Implemented with secure multi-party computation (sMPC), t-ECDSA keeps make it possible for contracts to communicate cross-chain by signing transactions between chains with a number of geographically distributed threshold signers.

T-ECDSA keeps secure the transactions with multiple individual key shares, held independently by multiple signers. Decentralized signing is performed with sMPC for computation on private key shares without revealing them. Responsibility for signatures is divided, requiring a threshold number of participants to create a signature using their key shares.

Homomorphic encryption allows secret sharing within the threshold multi-signer system. This facilitates public key cryptography while ensuring that each key is kept private. Read more about homomorphic encryption in my earlier blog post entitled, “Keeping Secrets in Public Places with Homomorphic Encryption”.

How t-ECDSA keeps work

An Ethereum smart contract asks our network to open a new t-ECDSA keep. This keep is backed by a group of randomly selected signers from our sMPC cluster. Those signers use t-ECDSA to generate the key and provide a signature. The signers can sign anything, including blockchain transactions. The Ethereum smart contract can ask the keep to sign a transaction on any blockchain-based on ECDSA, Bitcoin is just one of them.

This mechanism is trustless because signers are independent; they’re people and organizations running sMPC cluster nodes. Joining a cluster is done via the KEEP work token.
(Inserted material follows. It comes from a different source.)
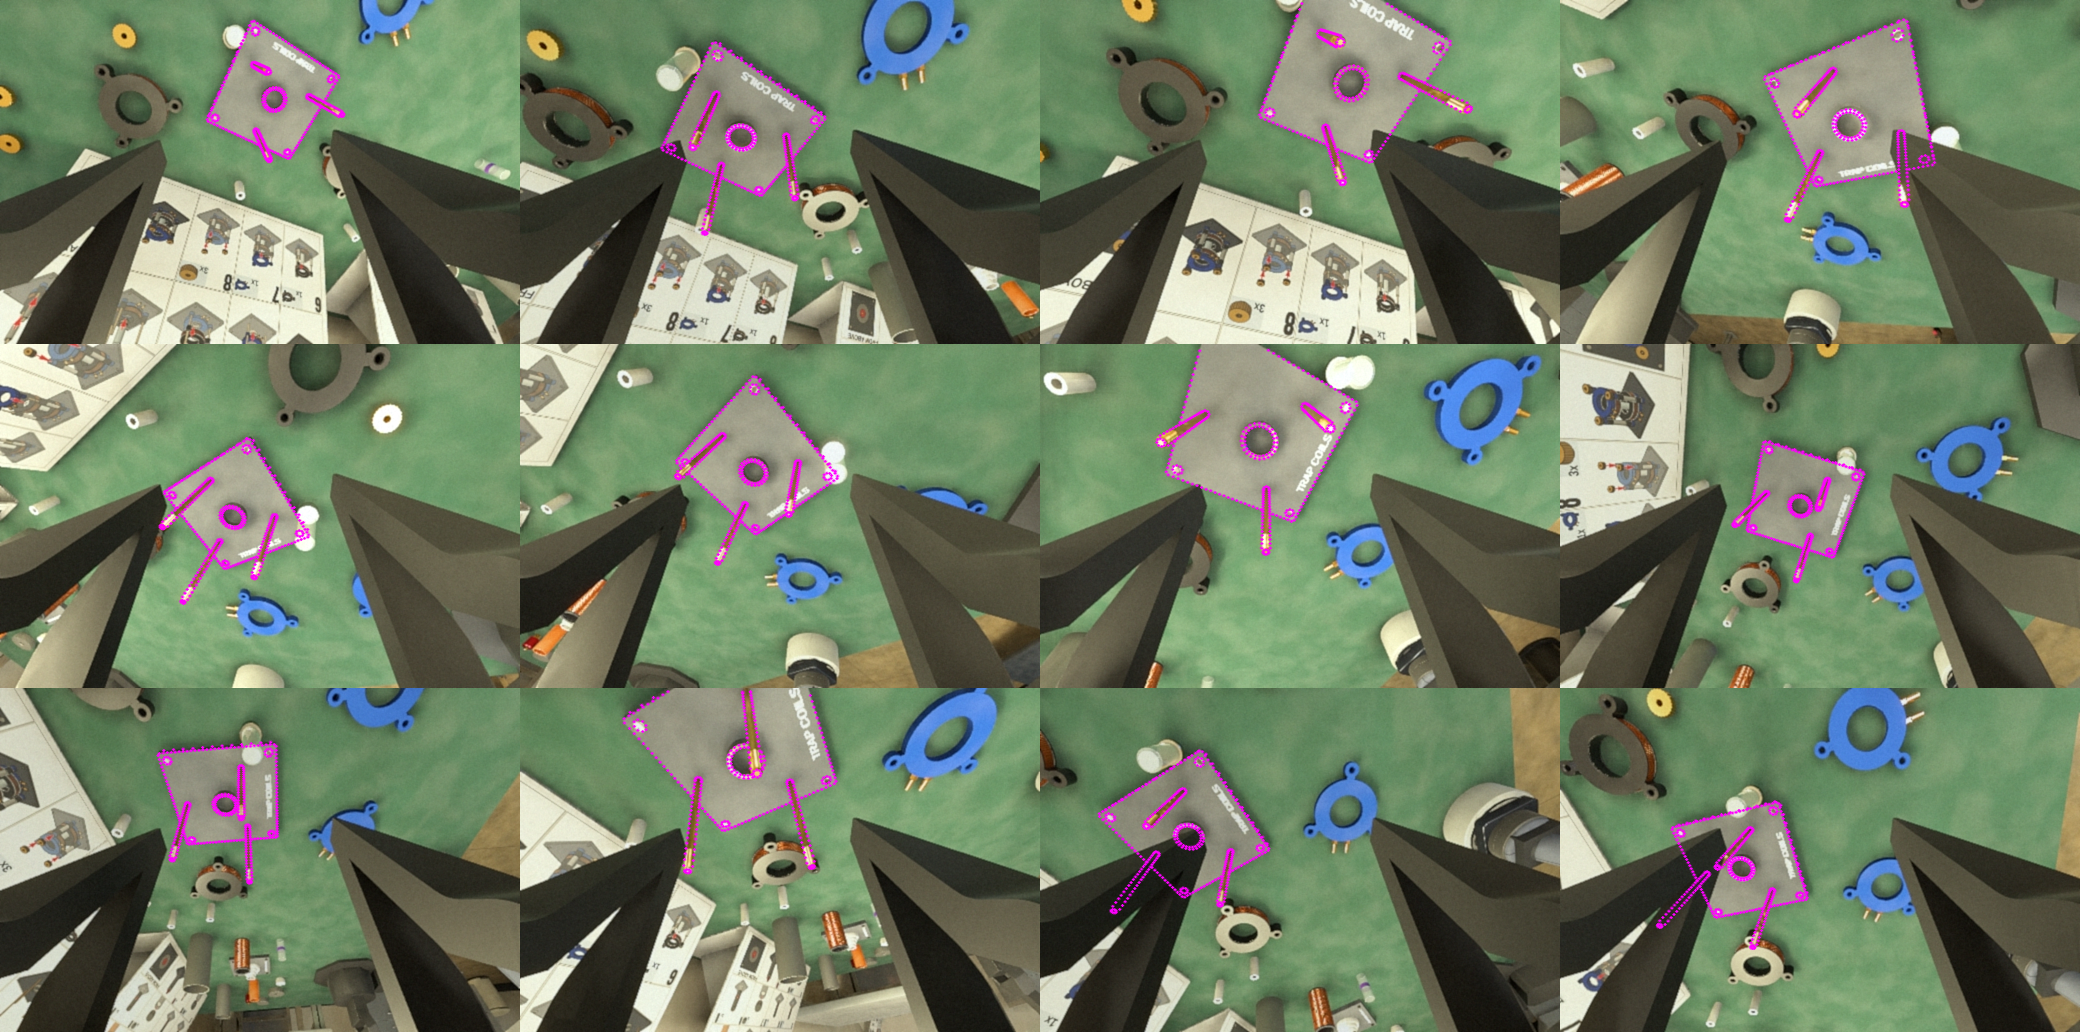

The signed transaction can be anything. For example, it can be an order to send funds somewhere — we can issue BTC transfer from the ETH chain. As a result, BTC is controlled from the ETH chain, which is just one of the possibilities for a t-ECDSA bridge.

We can build entire applications on top of that and add various rules to accommodate needs. As such, the Keep network is like a bridge, connecting the interoperability gap between those two chains.

Building on Ethereum, and beyond

Keeps can sign transactions on any chain developed with ECDSA, meaning that we aren’t limited to transactions just between ETH-BTC. Today, 12 of the top 20 coins on CoinMarketCap use ECDSA, including BTC, LTC, XRP, BCH, BNB, DASH, and more. An “ETH-ETH” bridge could be used to sign a 0x order, normally only possible via a live user within a dApp.

Further, the sMPC cluster we are working on can be integrated with any chain. So, rather than focusing on the particular features of two specific chains, we’re able to focus on connecting supporting chains.

Interoperability happens when blockchains can talk to one another. We’re building bridges for cross-chain communication with t-ECDSA, a mechanism to break down barriers and connect public blockchains.